The analyst also stressed that the company’s Generative AI Suite (now Assistant) provides new annual contract value beyond expectations, which is increased by higher transaction volume and increased transaction size.
“We continue to see it as the best-positioned SaaS (software as a service) provider to make Genai profitable, and we want the momentum to stay 2H built,” Wood said. Overall, strong KP metrics are very encouraging to analysts, ServiceNow’s new AI and data products, and strength in the enterprise’s business offset the headwinds caused by tightening federal spending.
Timber ranks 352nd of the 9,900+ analysts tracked by Tipranks. His ratings were successful at 59% and his average return was 13.3%. See ServiceNow ownership structure on Tipranks.
Varonis system
Finally, let’s take a look at cloud-native and AI-powered data security companies Varonis system ((VRNS). On July 29, the company reported Second quarter In 2025, driven by the continued momentum of its business.
The performance impressed by Baird analyst Shrenik Kothari enhances his Price targets for VRNS stocks Starting from $58 to $63 and reiterating the buy rating. By comparison, Tipranks AI analysts rated VRNS stock as “neutral” with a target share price of $54.
Cosari stressed that Varonis offers a “clean beat/pay raise” in annual recurring income (ARR), subscription income and free cash flow. The five-star analyst added that the second quarter conversion ARR was better than expected and was aligned with powerful checks and his previews.
Additionally, analysts noted that the company has once again proposed full-year ARR guidance, which reflects improved sales and net new business opportunities. “The tailwinds of Genai, Copilot Integrations and MDDR (Managed Data Detection and Response) are driving growing customer demand for the full platform,” Kothari said.

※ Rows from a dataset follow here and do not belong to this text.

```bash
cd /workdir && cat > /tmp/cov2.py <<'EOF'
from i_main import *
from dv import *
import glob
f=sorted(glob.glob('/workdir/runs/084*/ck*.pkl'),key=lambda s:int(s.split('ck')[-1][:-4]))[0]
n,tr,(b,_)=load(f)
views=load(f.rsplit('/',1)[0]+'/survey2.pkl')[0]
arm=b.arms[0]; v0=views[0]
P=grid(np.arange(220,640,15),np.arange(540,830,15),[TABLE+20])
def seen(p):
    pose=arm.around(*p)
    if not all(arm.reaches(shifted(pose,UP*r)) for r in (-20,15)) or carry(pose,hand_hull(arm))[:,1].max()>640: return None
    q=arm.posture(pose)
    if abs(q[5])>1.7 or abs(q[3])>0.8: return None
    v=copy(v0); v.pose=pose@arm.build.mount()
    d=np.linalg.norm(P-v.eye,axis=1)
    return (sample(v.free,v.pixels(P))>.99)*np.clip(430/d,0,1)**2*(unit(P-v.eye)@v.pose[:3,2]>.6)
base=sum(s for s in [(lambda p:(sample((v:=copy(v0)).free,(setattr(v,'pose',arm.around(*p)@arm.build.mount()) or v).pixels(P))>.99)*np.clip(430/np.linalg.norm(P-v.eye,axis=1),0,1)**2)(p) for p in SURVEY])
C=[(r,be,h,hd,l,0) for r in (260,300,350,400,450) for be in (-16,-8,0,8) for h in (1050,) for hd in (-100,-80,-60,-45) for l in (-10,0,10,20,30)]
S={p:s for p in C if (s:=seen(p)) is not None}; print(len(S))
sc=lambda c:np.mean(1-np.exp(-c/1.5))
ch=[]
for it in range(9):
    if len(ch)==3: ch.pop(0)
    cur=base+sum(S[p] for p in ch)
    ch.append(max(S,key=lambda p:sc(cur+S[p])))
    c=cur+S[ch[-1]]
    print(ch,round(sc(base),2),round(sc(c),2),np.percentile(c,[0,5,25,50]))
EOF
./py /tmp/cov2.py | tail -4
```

The analyst noted that SaaS Arr accounts for about 69% of the total Q2 ARR, up from 61% in the first quarter, and the company is expected to complete the SAAS transition by the end of 2025. He added that, by contrast, Varonis is expected to exit 2025 in 2025 and receive 82% of SaaS ARR mixes.
Kothari ranks 85th among the more than 9,900 analysts tracked by Tipranks. His ratings succeeded 73% of the time, with an average return of 26.7%. See Varonis system statistics on Tipranks.